Inilah orang yang bisa kembali ke Gedung Putih.
Beban rekaman menunjukkan bahwa jutaan anggota Partai Republik mempercayai kebohongan Trump dan menganggap Biden sebagai presiden tidak sah. Sayangnya, percakapan serupa juga terjadi selama beberapa dekade di berbagai negara Amerika Latin. Saya tidak pernah menyangka hal ini akan terjadi di Amerika juga.
Pada akhirnya, sistem demokrasi berhasil: Trump kalah dan Biden menduduki Gedung Putih. Namun tidak ada jaminan bahwa hal itu akan selalu berhasil. Oleh karena itu, kita harus menolak upaya otoriter Trump dan terus mengungkap kebohongannya. Masa depan negara bergantung pada hal ini.
Agar demokrasi dapat bertahan dan menguat di Amerika, mereka yang membahayakan demokrasi harus dihukum. Beberapa pengunjuk rasa yang menyebabkan kerusuhan di Capitol telah ditangkap dan dijatuhi hukuman. Namun tidak terjadi apa-apa pada Trump.
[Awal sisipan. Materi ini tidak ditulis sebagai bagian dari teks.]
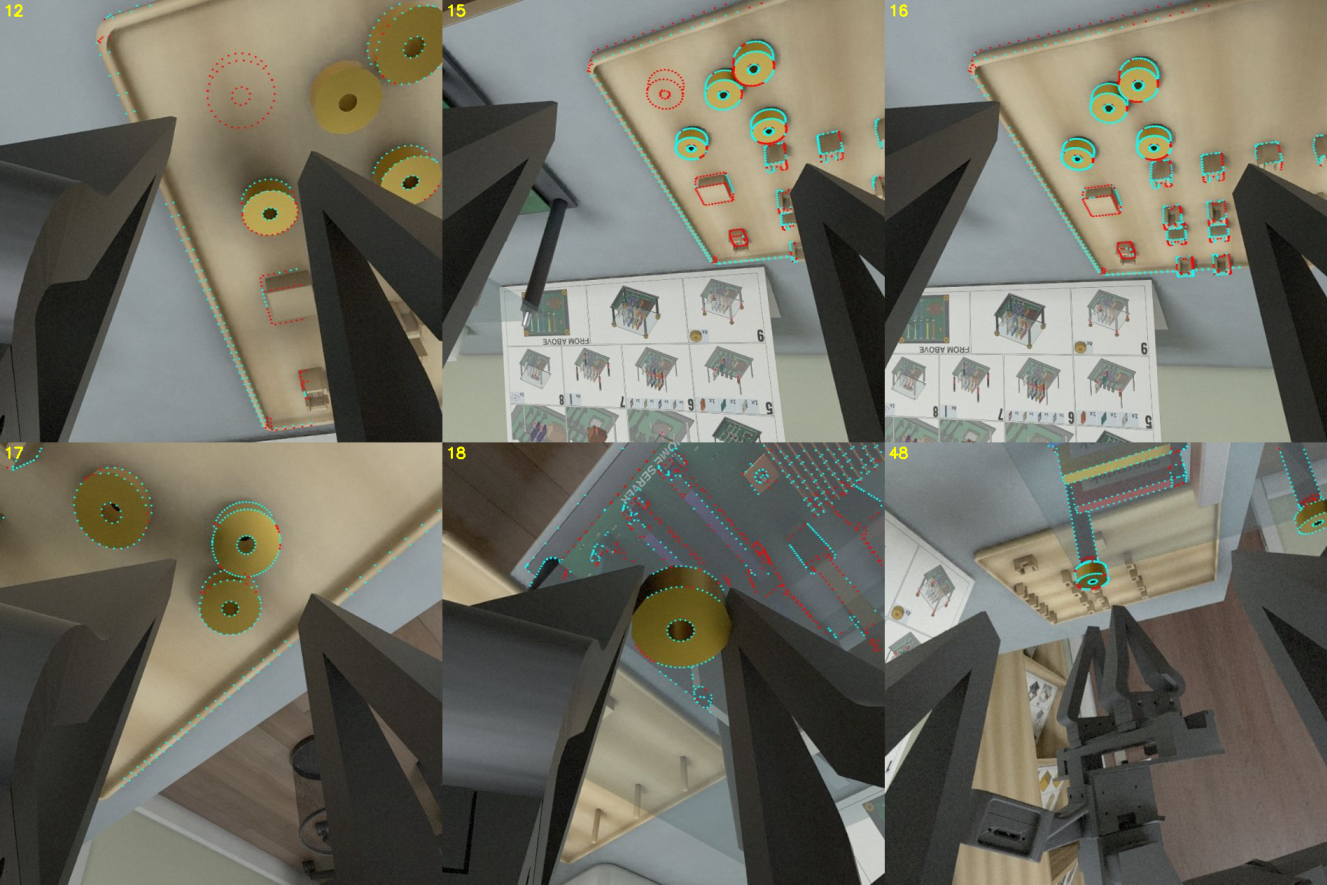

Investigasi Kongres terhadap apa yang terjadi pada 6 Januari terus berlanjut, dan kesimpulan serta keputusannya akan sangat penting. Nasib negara ini, tanpa berlebihan, bergantung pada intelektual pencipta pemberontakan yang dipaksa untuk merespons dan bertanggung jawab atas tindakannya terhadap sistem yang telah beroperasi selama lebih dari dua abad.
Sebelum hal ini terjadi, perdamaian tidak akan kembali ke Amerika Serikat.
Jorge Ramos, jurnalis pemenang Emmy Award, adalah Kepala Direktur Berita di Univision Network.